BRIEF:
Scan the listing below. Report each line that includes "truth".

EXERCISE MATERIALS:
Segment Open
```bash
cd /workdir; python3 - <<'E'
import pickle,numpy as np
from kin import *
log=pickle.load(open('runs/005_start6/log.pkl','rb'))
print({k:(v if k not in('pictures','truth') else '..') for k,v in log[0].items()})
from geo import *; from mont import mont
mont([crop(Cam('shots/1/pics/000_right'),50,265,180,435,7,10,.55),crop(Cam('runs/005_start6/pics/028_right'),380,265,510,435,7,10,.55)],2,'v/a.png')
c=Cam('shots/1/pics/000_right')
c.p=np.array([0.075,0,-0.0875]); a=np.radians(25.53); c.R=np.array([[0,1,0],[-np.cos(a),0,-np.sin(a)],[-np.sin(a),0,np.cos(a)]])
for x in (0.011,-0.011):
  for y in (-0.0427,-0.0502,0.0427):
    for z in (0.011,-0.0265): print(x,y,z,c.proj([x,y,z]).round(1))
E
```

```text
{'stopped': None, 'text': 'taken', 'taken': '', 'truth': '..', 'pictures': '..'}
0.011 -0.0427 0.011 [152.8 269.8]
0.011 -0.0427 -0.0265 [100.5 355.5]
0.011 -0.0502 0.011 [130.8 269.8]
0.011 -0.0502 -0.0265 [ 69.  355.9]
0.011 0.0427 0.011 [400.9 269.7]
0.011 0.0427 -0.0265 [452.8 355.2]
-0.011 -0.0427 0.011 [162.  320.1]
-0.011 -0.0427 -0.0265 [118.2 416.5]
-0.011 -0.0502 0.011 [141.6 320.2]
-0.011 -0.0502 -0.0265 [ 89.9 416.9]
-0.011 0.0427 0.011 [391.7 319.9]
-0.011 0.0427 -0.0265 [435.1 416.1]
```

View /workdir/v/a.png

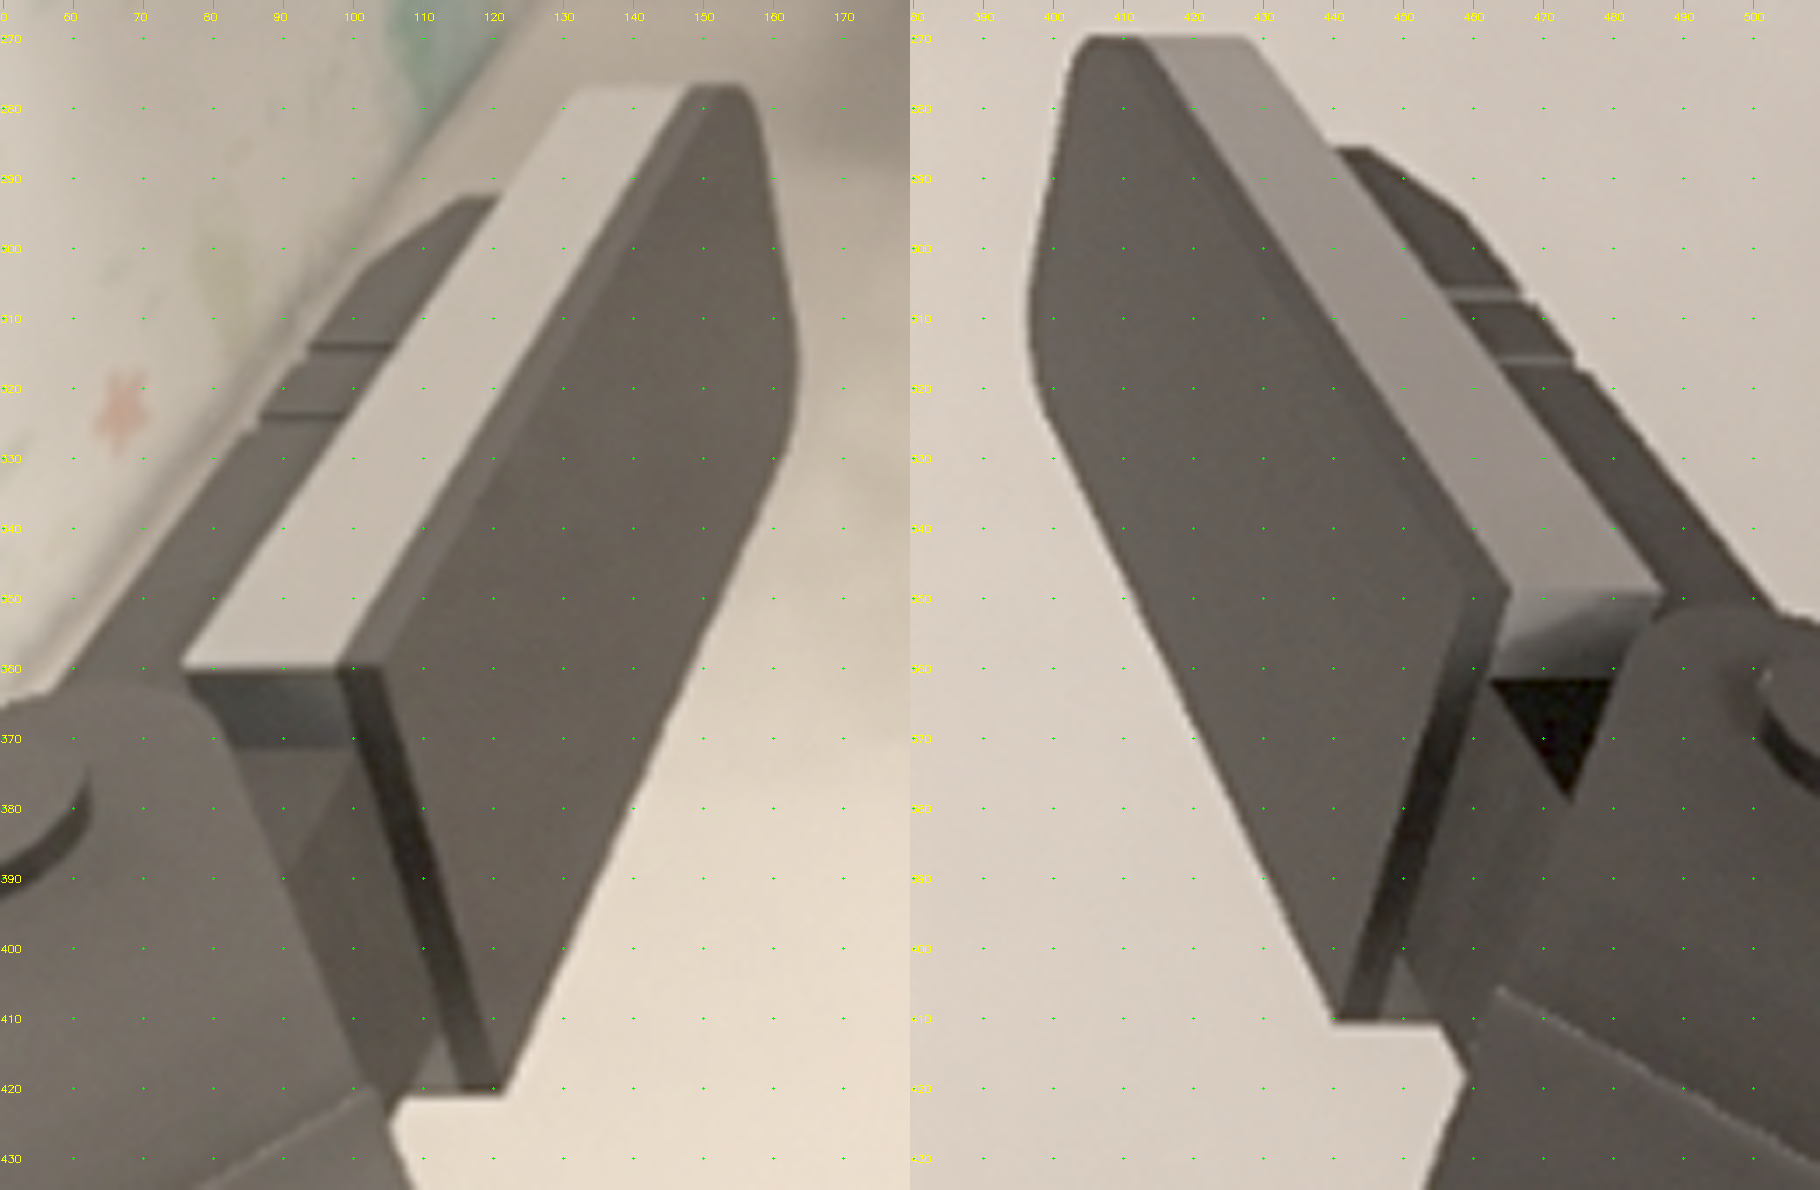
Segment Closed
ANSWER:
print({k:(v if k not in('pictures','truth') else '..') for k,v in log[0].items()})
{'stopped': None, 'text': 'taken', 'taken': '', 'truth': '..', 'pictures': '..'}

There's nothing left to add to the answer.